16聖人の国籍、性別、身分にそって各々の体形や衣服の形や寸法を変化させる必要があるが全ては生物学的な寸法比にはこだわらず、あくまでも主題にとって必要な形の追求と定着に力を注いだ。作品と並んで写真を写すとその寸法比がよくわかる。
【技法】
従来の彫塑の立像では作れない形の多い物なので素材と技法を根本的に考え直し、独自の方法で行う事にした。今まで自分で工夫し数多く制作してきた真鍮の溶接と彫金の延長線上では絶対に鋳造は出来ないし、この大きさの人物像を作るのには二ヵ月で一人のペースでは出来るわけがない。そのうえ制作経費の事を考慮すれば実行不可能だ。全面的に新しく考え、模索し独自の方法をとることにした。彫塑の原形の制作で使用する重量を支える為の補助支柱は使わない。その代わり真鍮で骨組みを準備しその上に人体を作り、その外側に衣服の内部から外部に向かって衣類を重ねて作っていく。この手順は私のオリジナルの真鍮技法と同じなのだが、鋳造の型を作成する時の為に細かい部分に分解出来る様に先を見越してつくらねばならなかった。
【素材】
骨組みは真鍮のパイプを使って地山の平面の鉄の箱の所定の位置に垂直に立てる。足元から肩までは木材の組み合わせ、頭部は粘土の原形を石膏になおし彫刻して組み立て、全身の調子を整える。

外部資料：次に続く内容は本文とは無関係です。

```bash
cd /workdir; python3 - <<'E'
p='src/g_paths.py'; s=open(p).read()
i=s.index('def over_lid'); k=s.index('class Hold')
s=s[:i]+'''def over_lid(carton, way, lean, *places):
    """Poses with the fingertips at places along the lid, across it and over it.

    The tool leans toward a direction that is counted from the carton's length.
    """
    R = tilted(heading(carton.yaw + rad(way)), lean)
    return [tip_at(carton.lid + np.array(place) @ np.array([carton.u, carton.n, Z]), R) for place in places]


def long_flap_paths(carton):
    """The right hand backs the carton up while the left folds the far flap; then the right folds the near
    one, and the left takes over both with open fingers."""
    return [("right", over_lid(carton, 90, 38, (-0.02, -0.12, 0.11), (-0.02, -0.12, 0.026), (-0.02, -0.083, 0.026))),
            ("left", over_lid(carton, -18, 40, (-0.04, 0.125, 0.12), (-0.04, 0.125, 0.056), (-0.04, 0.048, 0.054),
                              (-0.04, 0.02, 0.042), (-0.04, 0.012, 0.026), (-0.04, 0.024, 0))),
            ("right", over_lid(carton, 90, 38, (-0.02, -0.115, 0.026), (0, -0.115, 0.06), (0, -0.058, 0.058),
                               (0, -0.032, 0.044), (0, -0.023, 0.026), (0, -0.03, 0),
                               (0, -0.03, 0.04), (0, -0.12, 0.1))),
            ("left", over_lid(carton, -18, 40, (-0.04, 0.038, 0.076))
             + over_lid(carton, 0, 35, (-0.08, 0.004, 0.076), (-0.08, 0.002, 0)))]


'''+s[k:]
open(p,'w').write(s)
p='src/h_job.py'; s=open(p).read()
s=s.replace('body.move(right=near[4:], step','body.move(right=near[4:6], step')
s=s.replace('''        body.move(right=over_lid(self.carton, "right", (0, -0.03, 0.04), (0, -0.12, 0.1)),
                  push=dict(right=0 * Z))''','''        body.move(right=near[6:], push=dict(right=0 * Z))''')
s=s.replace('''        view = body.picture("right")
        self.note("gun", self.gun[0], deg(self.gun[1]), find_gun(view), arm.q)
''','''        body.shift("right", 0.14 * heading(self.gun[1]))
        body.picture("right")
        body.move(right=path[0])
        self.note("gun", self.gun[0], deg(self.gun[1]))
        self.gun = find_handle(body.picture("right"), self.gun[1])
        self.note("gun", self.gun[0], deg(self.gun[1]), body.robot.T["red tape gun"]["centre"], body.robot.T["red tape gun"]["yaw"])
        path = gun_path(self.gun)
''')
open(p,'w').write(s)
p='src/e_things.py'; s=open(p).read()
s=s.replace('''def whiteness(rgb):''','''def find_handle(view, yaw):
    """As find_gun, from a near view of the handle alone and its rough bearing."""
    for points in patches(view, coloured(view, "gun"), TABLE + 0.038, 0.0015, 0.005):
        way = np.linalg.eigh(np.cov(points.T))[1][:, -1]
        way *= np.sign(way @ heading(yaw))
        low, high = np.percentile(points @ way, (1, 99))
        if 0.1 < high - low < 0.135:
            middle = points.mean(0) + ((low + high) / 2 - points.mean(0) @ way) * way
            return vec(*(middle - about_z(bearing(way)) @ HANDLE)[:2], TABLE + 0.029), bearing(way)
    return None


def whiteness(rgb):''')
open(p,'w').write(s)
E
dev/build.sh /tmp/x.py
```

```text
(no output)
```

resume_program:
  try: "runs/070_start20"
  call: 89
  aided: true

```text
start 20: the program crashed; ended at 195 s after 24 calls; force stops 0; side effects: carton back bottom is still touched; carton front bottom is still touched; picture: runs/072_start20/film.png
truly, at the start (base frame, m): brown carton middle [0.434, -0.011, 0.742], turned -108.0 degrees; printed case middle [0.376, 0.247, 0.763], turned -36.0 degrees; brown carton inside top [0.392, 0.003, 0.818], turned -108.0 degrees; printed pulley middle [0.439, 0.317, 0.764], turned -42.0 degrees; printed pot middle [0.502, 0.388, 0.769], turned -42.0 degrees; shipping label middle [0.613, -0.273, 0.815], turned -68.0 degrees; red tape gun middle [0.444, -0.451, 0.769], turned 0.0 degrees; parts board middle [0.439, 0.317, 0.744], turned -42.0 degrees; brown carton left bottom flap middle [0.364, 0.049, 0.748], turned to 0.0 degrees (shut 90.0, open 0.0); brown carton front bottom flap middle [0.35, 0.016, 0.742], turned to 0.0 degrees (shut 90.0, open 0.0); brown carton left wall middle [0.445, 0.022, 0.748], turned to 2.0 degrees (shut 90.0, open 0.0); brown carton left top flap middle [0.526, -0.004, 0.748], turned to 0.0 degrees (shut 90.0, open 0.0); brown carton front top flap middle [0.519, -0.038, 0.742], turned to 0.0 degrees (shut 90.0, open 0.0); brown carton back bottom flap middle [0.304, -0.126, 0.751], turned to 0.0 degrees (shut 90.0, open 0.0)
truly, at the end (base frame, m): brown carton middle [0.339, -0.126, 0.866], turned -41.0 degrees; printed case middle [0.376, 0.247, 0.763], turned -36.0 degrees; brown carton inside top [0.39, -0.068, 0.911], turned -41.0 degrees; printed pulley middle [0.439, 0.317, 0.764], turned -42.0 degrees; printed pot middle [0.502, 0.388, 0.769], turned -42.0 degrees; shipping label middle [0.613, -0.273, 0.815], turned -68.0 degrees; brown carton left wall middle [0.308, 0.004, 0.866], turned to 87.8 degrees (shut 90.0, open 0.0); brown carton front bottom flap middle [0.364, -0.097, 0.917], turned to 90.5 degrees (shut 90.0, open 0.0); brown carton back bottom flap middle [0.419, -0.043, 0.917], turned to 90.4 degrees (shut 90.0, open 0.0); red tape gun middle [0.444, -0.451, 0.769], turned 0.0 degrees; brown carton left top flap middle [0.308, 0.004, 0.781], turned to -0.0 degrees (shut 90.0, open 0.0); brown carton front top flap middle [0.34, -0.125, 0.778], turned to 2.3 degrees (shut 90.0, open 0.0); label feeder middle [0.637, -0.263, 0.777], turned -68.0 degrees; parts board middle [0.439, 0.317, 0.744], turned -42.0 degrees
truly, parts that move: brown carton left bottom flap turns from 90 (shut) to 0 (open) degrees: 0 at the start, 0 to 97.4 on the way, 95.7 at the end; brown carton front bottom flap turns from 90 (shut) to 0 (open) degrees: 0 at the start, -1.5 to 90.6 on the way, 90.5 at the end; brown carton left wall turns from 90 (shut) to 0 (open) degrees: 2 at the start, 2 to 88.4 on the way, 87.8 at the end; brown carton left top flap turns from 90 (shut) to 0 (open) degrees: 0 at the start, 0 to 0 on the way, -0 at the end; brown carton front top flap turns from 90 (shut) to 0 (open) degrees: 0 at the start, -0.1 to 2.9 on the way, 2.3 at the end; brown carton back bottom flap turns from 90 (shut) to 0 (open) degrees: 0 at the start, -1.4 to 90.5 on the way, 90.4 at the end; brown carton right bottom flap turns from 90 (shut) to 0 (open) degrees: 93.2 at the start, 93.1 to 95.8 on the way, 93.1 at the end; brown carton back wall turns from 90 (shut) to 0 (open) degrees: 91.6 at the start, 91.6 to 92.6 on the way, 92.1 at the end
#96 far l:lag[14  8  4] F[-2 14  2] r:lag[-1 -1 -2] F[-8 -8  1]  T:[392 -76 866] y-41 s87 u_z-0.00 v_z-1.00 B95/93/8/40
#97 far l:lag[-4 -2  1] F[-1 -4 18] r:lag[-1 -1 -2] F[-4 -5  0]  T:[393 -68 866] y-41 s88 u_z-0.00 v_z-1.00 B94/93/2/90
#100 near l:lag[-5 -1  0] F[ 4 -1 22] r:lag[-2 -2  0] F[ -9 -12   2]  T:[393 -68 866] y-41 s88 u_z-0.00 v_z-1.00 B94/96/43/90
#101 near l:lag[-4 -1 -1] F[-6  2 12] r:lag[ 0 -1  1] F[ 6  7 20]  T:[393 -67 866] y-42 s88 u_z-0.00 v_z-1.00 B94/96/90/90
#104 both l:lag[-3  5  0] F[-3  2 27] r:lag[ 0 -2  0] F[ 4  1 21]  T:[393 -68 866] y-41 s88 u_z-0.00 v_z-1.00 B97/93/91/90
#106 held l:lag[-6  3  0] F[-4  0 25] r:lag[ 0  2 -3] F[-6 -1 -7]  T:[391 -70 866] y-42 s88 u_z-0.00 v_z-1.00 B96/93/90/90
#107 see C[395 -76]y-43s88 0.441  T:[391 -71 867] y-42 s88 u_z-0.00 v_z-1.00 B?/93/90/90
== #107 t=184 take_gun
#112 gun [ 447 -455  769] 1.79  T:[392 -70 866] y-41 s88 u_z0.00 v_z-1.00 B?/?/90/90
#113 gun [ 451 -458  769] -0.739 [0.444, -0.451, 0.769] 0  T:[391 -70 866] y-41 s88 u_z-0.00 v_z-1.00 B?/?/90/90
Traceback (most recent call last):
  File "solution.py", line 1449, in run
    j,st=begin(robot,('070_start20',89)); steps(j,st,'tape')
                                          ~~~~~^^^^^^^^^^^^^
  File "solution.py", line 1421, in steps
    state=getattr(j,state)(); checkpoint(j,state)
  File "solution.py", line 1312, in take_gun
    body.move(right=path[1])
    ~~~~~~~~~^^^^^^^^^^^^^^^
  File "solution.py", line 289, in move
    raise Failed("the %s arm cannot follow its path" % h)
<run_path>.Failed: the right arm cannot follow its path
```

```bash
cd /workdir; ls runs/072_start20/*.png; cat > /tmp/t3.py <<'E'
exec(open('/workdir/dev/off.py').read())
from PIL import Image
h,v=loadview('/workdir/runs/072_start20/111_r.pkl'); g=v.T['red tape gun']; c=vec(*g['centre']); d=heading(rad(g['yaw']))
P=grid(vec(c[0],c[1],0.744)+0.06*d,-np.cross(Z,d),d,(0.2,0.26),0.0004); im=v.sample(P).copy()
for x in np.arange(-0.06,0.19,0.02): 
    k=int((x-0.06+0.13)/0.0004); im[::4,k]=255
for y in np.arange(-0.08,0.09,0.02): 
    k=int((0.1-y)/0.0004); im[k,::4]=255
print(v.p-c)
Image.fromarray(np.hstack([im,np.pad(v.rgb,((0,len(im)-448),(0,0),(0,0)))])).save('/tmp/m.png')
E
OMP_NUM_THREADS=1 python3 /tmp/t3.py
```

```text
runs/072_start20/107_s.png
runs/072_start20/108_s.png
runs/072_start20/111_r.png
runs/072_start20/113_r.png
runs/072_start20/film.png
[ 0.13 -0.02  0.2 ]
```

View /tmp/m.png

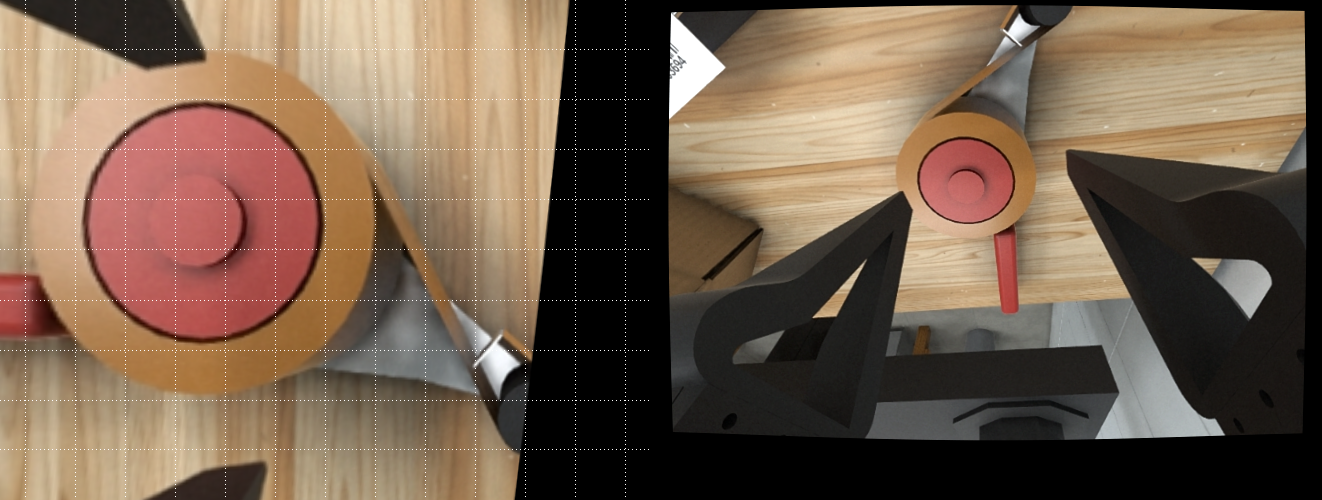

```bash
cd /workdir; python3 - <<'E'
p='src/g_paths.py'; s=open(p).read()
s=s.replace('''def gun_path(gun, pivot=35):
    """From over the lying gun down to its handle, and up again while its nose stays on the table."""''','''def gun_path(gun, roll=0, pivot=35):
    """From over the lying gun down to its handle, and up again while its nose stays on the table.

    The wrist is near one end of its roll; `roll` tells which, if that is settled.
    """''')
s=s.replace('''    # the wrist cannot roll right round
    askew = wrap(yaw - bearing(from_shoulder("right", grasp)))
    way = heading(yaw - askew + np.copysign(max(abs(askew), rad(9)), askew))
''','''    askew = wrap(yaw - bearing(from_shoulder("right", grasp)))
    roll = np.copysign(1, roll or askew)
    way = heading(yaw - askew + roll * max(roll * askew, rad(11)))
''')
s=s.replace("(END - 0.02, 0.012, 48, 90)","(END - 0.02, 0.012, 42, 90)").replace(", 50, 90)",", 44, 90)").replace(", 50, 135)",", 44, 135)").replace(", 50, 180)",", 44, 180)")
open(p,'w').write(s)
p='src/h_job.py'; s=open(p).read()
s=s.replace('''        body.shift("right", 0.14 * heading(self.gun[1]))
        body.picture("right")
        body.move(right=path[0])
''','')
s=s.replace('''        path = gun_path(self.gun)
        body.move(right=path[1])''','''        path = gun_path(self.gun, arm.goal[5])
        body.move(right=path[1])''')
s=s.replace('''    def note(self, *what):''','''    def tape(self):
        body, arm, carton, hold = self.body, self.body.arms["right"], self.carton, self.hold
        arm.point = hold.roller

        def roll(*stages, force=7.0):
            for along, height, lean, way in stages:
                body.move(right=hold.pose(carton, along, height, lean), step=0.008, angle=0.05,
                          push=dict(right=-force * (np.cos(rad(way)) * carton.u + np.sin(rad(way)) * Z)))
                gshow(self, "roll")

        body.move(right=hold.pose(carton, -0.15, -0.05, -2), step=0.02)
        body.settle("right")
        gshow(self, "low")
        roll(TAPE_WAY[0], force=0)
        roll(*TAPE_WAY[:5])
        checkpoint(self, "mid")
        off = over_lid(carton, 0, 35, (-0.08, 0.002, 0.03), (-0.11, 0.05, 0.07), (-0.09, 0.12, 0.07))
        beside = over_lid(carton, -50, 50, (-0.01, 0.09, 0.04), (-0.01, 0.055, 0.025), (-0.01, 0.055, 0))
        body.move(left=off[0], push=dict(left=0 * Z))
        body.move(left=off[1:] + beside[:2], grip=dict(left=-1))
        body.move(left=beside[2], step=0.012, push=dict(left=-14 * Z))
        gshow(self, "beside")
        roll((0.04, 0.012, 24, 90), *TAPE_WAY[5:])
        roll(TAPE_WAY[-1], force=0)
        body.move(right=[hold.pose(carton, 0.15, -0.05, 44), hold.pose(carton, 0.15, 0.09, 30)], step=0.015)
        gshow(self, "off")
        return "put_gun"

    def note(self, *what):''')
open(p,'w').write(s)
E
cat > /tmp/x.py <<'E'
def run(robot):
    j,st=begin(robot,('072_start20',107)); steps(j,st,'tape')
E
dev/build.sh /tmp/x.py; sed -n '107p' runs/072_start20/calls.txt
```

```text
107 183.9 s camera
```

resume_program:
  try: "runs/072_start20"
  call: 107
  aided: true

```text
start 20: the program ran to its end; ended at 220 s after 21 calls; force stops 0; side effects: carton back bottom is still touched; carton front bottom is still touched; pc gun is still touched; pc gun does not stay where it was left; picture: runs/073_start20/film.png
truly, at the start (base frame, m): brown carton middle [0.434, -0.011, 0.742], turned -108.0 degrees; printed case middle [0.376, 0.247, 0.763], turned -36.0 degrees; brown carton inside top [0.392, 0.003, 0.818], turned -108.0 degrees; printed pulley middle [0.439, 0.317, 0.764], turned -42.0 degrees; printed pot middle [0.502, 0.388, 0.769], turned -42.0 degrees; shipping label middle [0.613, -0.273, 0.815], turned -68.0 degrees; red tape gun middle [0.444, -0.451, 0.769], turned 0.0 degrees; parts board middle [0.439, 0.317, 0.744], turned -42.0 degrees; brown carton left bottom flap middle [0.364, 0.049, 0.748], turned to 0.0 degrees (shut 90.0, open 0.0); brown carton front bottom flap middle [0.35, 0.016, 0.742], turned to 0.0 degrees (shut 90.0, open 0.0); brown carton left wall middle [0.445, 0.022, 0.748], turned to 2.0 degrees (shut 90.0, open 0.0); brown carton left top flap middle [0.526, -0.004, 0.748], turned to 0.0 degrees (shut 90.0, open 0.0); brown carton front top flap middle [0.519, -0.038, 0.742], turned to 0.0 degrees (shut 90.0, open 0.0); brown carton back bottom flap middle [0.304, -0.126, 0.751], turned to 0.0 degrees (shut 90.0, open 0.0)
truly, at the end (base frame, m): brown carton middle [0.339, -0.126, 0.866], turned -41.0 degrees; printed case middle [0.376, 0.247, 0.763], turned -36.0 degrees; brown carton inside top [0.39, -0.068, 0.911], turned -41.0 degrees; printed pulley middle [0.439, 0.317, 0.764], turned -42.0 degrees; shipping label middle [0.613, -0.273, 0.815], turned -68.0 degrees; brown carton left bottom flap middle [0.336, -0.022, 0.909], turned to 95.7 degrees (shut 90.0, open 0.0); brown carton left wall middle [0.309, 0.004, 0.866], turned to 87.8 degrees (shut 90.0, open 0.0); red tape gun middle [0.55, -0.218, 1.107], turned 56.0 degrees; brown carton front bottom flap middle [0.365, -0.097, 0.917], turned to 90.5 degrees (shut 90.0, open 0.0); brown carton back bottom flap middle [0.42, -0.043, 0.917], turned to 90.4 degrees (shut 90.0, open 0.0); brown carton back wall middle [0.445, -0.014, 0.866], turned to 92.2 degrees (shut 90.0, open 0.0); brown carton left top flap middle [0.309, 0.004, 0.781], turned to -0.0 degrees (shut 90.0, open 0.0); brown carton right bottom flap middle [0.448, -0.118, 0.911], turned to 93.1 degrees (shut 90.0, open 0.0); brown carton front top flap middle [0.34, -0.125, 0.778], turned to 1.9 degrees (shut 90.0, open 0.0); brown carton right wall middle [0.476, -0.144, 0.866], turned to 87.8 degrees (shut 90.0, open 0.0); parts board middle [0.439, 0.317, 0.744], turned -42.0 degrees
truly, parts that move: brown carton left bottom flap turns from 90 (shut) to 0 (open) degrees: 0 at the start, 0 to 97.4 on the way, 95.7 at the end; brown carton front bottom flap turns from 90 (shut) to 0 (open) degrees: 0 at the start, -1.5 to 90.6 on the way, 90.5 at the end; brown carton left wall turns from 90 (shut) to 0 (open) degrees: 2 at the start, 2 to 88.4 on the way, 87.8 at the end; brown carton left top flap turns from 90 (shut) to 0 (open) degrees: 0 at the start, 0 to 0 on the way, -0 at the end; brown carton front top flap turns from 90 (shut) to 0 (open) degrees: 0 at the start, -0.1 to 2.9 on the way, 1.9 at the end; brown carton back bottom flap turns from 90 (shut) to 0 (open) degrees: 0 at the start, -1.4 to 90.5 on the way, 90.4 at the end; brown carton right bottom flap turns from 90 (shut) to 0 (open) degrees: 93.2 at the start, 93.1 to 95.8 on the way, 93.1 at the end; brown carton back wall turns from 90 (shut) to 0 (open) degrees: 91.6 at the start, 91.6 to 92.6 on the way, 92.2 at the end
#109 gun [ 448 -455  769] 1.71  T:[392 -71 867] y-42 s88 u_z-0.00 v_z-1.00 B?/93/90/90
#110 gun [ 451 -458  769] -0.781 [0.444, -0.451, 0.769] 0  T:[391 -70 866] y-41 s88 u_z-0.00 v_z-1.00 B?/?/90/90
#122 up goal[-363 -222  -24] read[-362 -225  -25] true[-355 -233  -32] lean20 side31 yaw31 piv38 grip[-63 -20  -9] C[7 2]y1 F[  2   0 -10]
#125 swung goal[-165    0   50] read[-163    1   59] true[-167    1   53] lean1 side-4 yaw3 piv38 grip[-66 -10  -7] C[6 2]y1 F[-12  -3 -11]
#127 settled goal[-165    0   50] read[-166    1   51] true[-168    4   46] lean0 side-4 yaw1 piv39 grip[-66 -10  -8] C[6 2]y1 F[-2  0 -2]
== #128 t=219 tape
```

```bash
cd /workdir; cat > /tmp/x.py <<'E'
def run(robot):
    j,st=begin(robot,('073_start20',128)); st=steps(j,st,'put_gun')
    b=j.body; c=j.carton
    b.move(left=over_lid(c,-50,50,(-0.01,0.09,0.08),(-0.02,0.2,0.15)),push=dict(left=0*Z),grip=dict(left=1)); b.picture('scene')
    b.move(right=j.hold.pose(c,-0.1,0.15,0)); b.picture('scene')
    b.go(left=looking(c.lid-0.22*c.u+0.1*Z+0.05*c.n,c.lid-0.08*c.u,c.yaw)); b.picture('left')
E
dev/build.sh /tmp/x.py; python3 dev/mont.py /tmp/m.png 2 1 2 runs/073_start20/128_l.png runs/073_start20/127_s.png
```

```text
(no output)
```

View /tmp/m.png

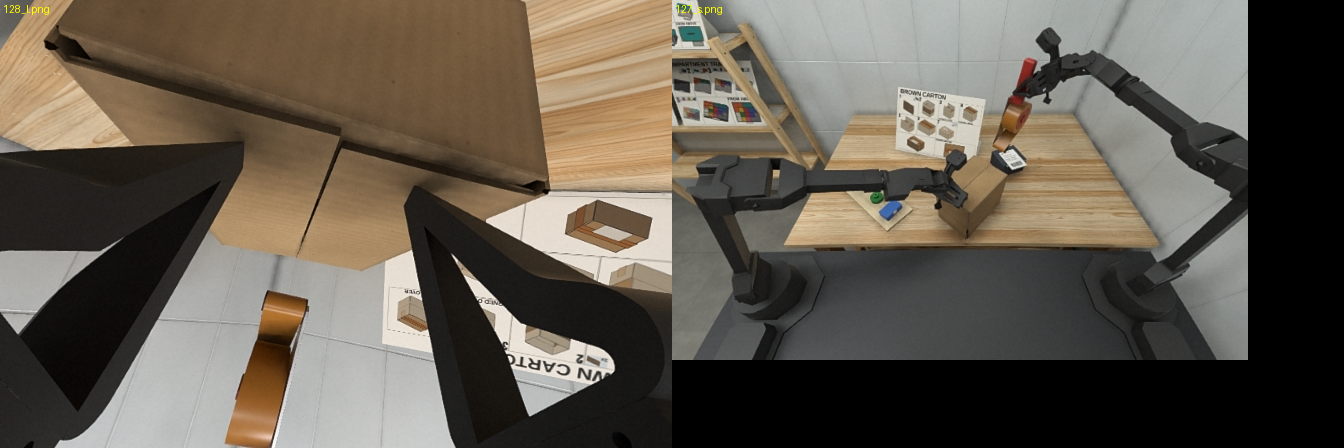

中央の縦長の墓石の竿石に相当するタイトル表示の上下の蛇腹飾りは引き型と回し型の石膏原形をこしらえた。頂上部に立てた十字架像は木彫原形に真鍮技法の茨の冠と銅板の鍛金の後光を着装、等々必要に応じて使える技法を自由に活用した。言うまでも無く、全て私一人の手仕事で行うので時間に追われる日々であった。
【個々の聖人像】
殉教した聖人の当時の姿や形は一切残されてはいない。処刑された遺骸は直ちに灰にされ長崎港の沖に運ばれ海に捨てられ、遺物も骨もその痕跡を抹消されたのだ。像を具体的な形にする為の資料は文書に残され正式に認定されている二冊の本のみであるが一人一人の生涯と業績が表記されていて当時の記録が遠いローマに報告され残されていることが驚きに値する。
それらを繰り返し読み込み、精神を集中していると聖人の姿形が見えてくる。それを像として定着させたのが作品だ…。
設置は向かって左1番から右端16 番に殉教した年月順に並ぶ。左1番は1633 年8月14日、穴吊りの刑で殉教したドミンゴ・エルキシア神父(スペイン)で2012 年の自由美術展に展示。左6番は1633 年10 月19 日に穴吊りの刑で殉教した少年・ロザリオのマテオ小兵衛修錬助修士(日本)で作品は2013 年に自由美術展に展示した。右16 番の京都のラザロ(日本)とだけ伝わっている信徒は1637 年9月29 日殉教したが水責めの拷問をうけている姿が素人のスケッチで残されていた。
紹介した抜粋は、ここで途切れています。